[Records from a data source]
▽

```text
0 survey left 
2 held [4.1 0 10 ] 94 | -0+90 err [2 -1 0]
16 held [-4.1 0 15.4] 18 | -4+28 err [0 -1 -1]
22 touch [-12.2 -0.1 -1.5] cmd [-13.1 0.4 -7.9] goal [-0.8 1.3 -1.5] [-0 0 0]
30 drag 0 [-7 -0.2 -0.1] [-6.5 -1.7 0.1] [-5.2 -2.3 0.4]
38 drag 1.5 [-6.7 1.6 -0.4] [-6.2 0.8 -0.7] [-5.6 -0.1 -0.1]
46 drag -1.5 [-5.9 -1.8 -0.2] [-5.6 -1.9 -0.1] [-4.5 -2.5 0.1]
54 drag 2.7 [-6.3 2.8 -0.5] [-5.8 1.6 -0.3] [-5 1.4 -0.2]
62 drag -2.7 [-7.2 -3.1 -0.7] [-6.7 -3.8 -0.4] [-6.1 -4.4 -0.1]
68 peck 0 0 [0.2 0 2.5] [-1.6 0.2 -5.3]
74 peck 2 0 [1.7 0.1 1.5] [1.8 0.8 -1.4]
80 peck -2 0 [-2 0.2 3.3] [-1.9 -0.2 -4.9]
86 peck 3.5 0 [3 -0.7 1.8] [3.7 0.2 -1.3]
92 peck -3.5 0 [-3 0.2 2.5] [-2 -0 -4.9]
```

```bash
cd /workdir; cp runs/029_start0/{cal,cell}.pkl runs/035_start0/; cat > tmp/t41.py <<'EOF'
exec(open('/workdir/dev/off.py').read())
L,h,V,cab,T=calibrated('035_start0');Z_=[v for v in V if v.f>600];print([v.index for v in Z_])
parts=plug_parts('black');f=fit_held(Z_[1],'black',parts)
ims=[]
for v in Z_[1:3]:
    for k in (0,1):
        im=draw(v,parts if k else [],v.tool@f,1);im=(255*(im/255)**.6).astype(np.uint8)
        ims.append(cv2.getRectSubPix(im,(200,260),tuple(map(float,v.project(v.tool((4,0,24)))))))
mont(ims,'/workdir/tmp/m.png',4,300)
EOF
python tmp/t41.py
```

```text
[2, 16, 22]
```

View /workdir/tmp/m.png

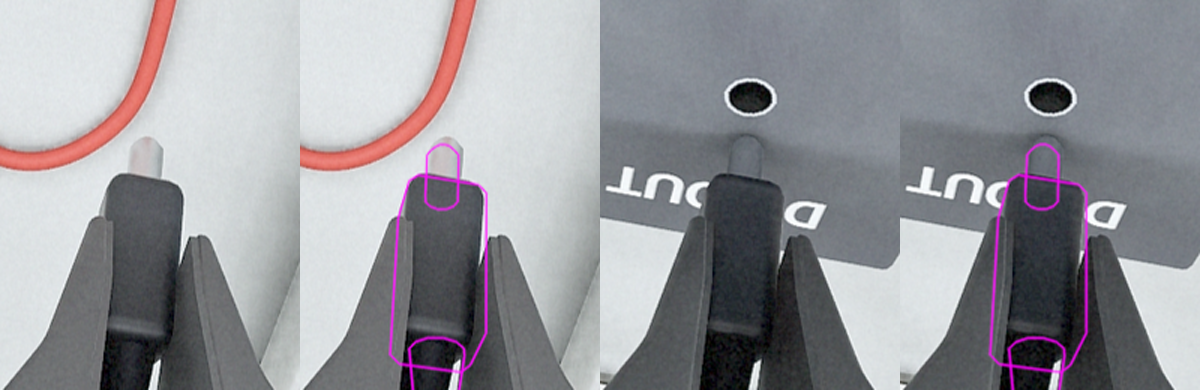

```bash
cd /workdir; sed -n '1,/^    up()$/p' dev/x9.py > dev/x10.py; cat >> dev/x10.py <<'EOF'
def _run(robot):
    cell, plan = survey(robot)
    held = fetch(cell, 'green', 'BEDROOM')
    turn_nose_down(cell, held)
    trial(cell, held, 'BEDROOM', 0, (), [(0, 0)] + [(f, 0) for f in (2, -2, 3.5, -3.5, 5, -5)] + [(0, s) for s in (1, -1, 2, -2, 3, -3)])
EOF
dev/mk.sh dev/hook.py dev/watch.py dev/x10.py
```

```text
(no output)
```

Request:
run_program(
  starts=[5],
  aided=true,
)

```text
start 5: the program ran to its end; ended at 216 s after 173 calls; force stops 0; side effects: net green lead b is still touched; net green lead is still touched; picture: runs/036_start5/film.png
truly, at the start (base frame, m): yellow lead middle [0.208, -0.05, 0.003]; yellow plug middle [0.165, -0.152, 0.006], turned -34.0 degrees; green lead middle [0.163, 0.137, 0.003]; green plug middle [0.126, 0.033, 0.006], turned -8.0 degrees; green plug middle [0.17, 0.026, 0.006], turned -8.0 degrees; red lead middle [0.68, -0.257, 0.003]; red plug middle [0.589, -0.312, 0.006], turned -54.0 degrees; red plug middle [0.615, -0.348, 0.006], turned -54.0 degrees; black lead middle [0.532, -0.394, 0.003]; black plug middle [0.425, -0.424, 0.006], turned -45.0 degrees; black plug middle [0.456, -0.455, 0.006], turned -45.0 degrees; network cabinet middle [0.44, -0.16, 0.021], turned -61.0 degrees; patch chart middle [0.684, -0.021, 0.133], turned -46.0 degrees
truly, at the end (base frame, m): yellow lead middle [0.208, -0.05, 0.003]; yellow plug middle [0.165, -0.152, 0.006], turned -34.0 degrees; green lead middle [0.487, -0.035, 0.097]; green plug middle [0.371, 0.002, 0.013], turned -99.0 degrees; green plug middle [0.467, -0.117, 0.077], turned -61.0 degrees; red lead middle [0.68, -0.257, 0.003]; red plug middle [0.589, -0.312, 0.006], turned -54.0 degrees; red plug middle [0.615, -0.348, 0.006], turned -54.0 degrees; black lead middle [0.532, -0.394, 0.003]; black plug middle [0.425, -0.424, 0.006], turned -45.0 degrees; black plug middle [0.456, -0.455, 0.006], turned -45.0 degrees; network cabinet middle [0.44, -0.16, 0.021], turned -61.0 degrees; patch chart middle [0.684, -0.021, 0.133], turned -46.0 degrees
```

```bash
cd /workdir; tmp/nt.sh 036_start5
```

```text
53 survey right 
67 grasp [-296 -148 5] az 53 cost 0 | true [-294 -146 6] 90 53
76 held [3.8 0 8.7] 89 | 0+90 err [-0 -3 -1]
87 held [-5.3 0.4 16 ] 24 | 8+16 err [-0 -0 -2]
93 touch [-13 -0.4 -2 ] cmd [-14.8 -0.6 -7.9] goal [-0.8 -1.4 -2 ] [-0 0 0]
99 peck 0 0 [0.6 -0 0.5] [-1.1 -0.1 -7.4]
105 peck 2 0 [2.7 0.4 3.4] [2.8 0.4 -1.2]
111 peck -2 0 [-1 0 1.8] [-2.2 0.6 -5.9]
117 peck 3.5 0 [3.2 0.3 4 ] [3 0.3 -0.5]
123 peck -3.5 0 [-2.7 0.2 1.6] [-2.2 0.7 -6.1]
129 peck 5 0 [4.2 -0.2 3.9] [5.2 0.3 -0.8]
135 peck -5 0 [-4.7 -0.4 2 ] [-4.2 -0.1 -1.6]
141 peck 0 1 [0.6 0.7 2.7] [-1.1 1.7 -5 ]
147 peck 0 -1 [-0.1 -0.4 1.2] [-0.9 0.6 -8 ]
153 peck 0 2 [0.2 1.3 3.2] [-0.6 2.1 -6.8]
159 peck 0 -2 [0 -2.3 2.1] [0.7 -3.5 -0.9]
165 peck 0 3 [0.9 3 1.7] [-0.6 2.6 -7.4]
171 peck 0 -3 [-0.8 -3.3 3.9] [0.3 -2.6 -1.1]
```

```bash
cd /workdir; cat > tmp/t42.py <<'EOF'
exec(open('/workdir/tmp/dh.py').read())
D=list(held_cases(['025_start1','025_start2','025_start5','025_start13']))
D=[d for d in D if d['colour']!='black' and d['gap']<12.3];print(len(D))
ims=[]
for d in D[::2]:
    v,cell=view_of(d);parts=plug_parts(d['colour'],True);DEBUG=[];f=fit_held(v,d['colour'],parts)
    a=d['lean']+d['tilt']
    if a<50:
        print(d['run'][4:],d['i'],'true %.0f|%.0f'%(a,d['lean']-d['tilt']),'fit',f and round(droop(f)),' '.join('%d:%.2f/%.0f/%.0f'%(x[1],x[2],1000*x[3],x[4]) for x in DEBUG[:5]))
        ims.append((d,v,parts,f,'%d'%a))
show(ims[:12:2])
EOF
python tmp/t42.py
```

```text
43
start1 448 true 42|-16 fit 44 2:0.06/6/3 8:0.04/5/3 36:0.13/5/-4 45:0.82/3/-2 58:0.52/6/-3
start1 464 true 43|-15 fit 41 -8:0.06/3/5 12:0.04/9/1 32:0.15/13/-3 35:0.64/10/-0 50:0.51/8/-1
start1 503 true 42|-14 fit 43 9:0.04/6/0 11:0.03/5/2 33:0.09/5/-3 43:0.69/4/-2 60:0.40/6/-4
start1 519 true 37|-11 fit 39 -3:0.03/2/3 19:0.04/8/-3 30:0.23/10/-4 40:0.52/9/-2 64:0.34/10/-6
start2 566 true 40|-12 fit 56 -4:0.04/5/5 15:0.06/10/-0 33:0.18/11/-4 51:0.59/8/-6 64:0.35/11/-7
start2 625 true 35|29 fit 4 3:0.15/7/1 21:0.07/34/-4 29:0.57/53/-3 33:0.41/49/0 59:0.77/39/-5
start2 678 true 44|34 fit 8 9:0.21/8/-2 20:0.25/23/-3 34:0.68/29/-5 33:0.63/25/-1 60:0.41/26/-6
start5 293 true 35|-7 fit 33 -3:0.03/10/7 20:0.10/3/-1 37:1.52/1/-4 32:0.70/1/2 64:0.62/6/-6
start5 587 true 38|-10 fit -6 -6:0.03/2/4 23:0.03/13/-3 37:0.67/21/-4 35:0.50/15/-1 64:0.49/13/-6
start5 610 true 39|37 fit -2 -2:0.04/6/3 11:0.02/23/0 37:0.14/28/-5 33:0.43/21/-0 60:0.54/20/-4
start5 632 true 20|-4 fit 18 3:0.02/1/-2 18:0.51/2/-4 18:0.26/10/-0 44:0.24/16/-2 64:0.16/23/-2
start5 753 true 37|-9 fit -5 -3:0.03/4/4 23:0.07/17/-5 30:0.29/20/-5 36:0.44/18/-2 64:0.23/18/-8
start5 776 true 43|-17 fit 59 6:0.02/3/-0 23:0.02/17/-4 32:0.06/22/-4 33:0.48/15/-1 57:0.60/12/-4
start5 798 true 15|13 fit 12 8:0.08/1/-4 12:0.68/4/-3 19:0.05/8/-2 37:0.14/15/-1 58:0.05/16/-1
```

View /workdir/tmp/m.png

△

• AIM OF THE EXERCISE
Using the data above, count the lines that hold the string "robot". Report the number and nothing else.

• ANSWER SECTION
2